Ders çalışmadan önce bilgisayar, telefon, tablet, televizyon gibi teknolojik araçlarla ilgilenmek beyni yorar. Çocuk dinlenmek adı altında bu cihazlarla vakit geçirdikten sonra derse başladığında, yaptığı şey yarıda bölündüğü için beyin kendi kendine bu durumu devam ettirir. Fiziksel olarak dersin başında gibi görünse de beyin dersten önce yaptığı, yarıda bıraktığı aktivitede kalır. Yorgunlukla birlikte dikkat dağınıklığını da tetikler.
Ders Çalışılan Masa Sadece Ders Çalışmak İçin Kullanılmalı.

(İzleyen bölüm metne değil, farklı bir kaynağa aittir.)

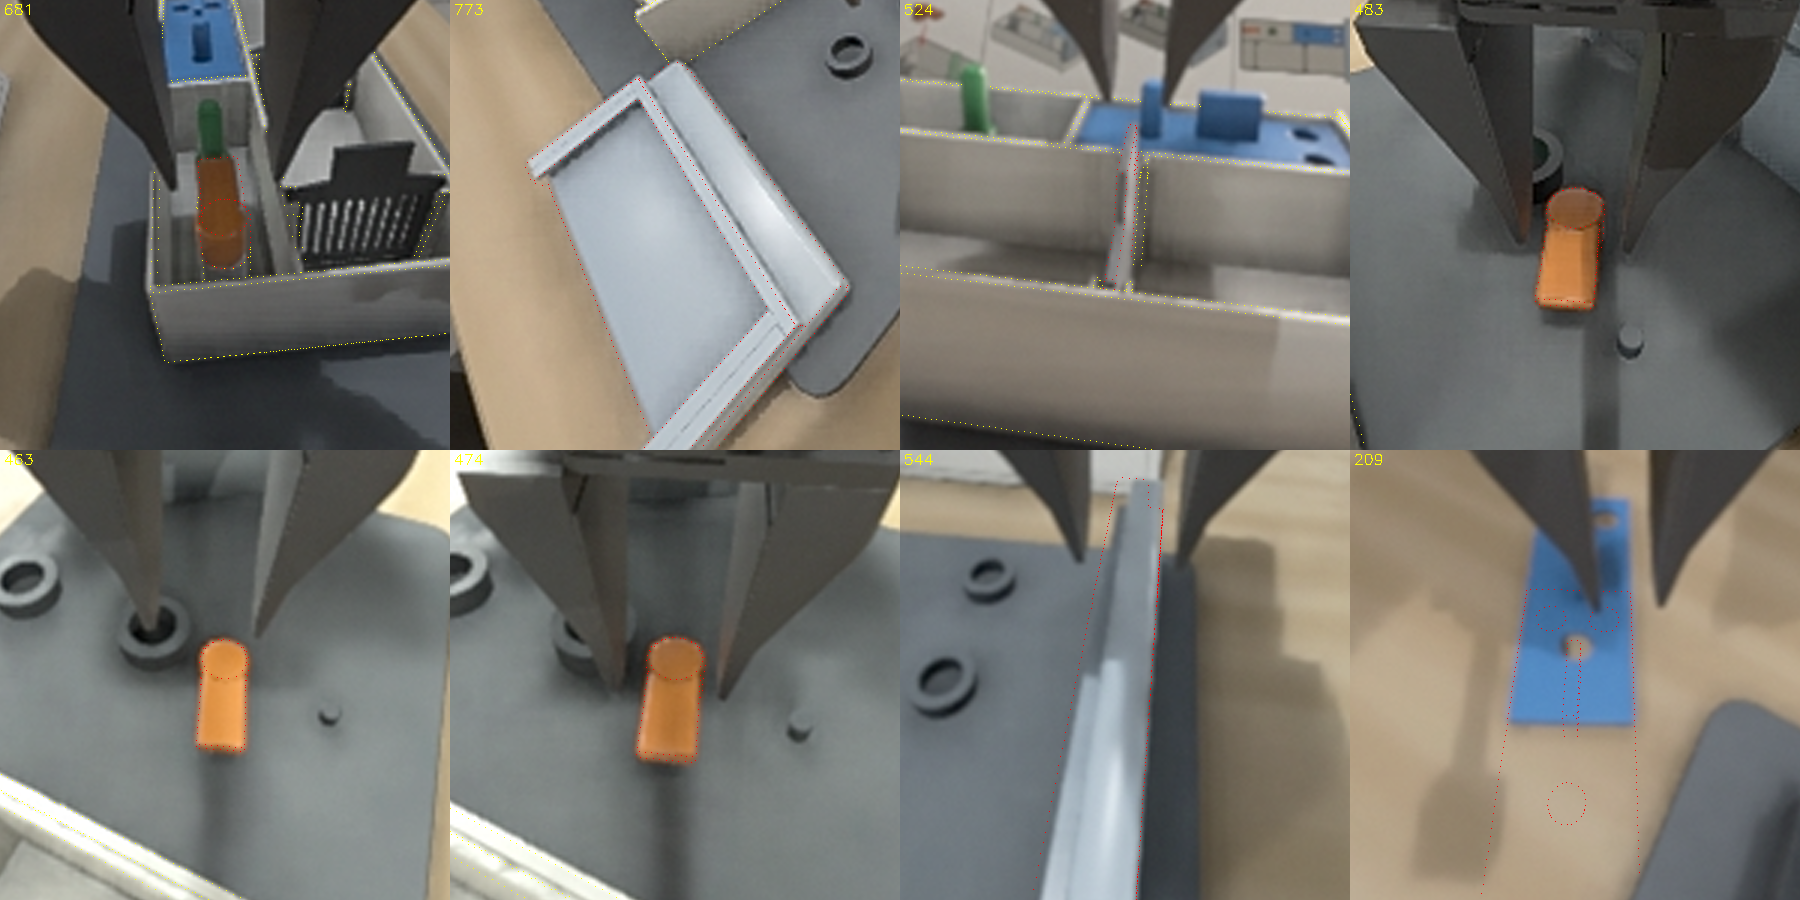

Çocuk ders çalıştığı masada yemek yediğinde ya da bilgisayarla oynadığında beyin bunu öğrenir. Ders çalışmak için masanın başına geçtiğinde çağrışımsal olarak beyin bilgisayarla oyun oynamayı ya da yemek yemeyi hatırlar. Bu durum çocuğun derse odaklanmasını olumsuz yönde etkiler.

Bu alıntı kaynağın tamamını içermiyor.